Clean-up crews on Wednesday were trying to reach two sites on the Mississippi River where officials have spotted slicks and fear large oil spills.
The sheen from an “oil-like slick” on the Mississippi River is seen Thursday. At left are two storage tanks that officials fear might be leaking oil.
The sheen from an “oil-like slick” on the Mississippi River is seen Thursday. At left are two storage tanks that officials fear might be leaking oil.Louisiana DEQ
/ Source: msnbc.com

Clean-up crews on Wednesday were trying to reach two sites on the Mississippi River where officials have spotted slicks and fear large oil spills.

One suspected spill in Chalmette, a town just a few miles southeast of New Orleans, was only recently detected and an oil storage tank there could have spilled some 10,000 barrels.

“Oil got into the neighborhoods,” Jean Kelly, a spokeswoman for the Louisiana Department of Environmental Quality told MSNBC.com on Wednesday.

Just how much is unknown because “nobody’s been in there” yet, Kelly said. Getting crews to the site has been difficult given the hurricane damage and the fact that some of the workers' lives have themselves been turned upside down.

“It’s an unbelievable nightmare down here,” Kelly said. “They’re doing the best they can to get in.”

Barge heading to second site
Officials last Thursday detected a slick farther south on the Mississippi River, and just north of the devastated town of Venice.

Two oil storage tanks are thought to be leaking there. How much is also unknown, but Kelly said a working estimate right now is 78,000 barrels might have spilled. A barrel of oil is 42 gallons.

“There's no way to get in by road,” she said, adding that a barge with a clean-up crew was making its way to the site.

If the two spills are confirmed and in the thousands of barrels they would be considered significant. In contrast, the Exxon Valdez spill in Alaska in 1989 involved about 250,000 barrels of oil.

In a statement late Friday, the department said that “the slick is visible and is leaking into the river from an area near two storage tanks. Because the area is not accessible at the moment, there is no way to verify that the tanks are the cause of the leak. Also, there is no confirmation on how much of the product, which appears to petroleum based, has leaked.”

Venice, a town in the Mississippi River Delta, is 65 miles southeast of New Orleans. Most of it was flattened by Hurricane Katrina.

‘Only seen it from a plane’
Rodney Mallett, a responder at the state's oil spill task force, told MSNBC.com that little is known about the Venice slick so far.

“We have only seen it from a plane,” he said Friday afternoon. “It looks like it is coming from those tanks, but we need more evidence before being 100 percent sure. It could be coming from nearby and just running out from under all those trees.”

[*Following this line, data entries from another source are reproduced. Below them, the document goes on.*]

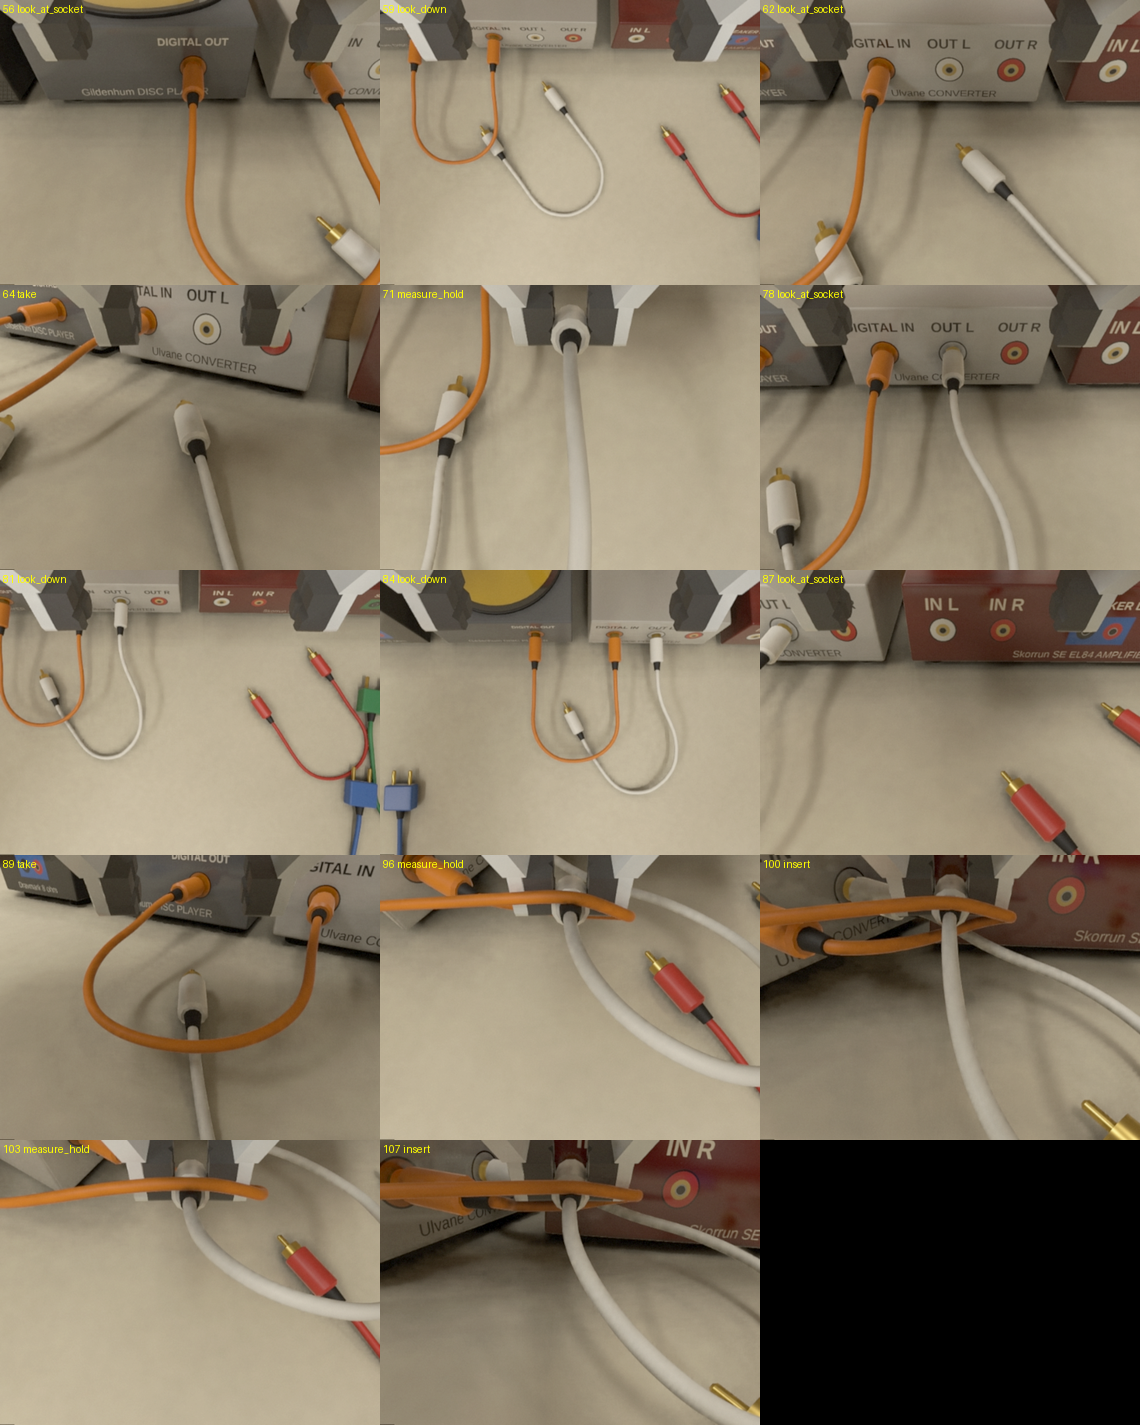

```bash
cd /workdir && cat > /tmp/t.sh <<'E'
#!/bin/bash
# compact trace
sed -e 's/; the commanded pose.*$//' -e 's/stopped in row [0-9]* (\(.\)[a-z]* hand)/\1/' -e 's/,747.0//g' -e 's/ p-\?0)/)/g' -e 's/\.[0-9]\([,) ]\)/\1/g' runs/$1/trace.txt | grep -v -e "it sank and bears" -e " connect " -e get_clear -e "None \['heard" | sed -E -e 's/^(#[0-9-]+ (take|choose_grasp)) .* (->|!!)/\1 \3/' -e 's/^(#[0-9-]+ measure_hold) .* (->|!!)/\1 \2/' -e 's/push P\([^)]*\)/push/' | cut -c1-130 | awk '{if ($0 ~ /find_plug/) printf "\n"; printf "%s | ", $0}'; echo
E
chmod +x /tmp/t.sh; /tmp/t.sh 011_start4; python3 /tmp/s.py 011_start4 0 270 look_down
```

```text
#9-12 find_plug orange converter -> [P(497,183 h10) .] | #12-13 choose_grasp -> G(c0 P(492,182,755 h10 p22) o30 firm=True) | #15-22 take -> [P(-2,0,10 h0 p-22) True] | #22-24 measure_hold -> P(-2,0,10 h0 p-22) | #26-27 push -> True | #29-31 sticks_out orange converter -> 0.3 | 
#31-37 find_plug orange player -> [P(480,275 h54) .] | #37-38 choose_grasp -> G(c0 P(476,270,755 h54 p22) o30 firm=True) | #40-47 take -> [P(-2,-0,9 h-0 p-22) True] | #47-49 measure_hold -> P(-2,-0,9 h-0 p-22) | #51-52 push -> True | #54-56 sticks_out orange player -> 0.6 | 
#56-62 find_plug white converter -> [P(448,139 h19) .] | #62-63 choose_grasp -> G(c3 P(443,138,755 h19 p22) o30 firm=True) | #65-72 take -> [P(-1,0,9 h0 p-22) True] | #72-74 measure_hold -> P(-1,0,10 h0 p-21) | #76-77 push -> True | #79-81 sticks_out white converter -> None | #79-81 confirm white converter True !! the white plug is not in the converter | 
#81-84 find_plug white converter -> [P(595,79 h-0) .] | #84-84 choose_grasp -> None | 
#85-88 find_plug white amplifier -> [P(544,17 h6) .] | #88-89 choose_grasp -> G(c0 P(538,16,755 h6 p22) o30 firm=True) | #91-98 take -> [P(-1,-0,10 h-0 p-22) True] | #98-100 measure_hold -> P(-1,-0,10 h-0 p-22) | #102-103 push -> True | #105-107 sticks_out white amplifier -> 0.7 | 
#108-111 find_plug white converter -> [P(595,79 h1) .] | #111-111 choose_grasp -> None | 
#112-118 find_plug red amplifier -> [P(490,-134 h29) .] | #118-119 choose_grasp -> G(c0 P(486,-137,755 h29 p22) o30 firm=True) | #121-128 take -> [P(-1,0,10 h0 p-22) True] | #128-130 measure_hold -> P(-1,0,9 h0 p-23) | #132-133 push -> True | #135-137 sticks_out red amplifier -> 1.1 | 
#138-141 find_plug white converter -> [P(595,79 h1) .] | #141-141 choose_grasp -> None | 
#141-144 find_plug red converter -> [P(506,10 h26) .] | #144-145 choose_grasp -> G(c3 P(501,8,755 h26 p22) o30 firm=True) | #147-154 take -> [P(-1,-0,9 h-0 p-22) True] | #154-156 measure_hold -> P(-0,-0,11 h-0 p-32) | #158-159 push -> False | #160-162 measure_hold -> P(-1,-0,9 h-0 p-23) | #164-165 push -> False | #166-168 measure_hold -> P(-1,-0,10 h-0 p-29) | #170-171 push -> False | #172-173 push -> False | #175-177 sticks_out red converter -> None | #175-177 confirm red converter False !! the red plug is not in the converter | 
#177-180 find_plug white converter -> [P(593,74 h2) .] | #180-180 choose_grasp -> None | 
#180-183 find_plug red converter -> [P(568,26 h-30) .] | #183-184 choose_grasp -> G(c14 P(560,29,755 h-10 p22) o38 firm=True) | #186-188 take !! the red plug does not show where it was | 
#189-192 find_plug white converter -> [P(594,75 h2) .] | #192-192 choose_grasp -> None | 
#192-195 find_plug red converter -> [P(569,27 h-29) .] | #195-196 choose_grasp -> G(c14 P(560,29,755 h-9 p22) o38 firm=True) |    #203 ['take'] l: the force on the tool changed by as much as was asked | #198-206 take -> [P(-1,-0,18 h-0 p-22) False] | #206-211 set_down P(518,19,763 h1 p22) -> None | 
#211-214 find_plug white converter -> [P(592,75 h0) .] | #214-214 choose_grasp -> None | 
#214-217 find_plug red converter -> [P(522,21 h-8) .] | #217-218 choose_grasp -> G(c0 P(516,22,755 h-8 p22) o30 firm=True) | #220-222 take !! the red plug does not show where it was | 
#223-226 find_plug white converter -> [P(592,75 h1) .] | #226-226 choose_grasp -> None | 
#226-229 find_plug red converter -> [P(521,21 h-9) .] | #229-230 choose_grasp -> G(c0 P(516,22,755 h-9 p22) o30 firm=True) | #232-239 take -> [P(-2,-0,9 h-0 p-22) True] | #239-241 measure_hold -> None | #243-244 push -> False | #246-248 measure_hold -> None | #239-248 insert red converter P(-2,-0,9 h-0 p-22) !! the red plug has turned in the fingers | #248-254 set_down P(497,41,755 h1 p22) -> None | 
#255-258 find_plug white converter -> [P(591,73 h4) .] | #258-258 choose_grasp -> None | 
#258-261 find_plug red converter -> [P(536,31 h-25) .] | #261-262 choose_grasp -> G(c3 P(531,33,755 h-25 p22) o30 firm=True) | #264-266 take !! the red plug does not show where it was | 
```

The spill was first spotted Thursday during a flyover, Kelly said.

Each tank is estimated to be 20 feet tall and 280 feet in diameter, Kelly said. The department initially estimated that total capacity could be 1 million barrels each but later reduced that to 80,000 each.

Kelly said the state agency had notified the state oil spill response task force, the U.S. Coast Guard and the Environmental Protection Agency so that they can begin clean-up.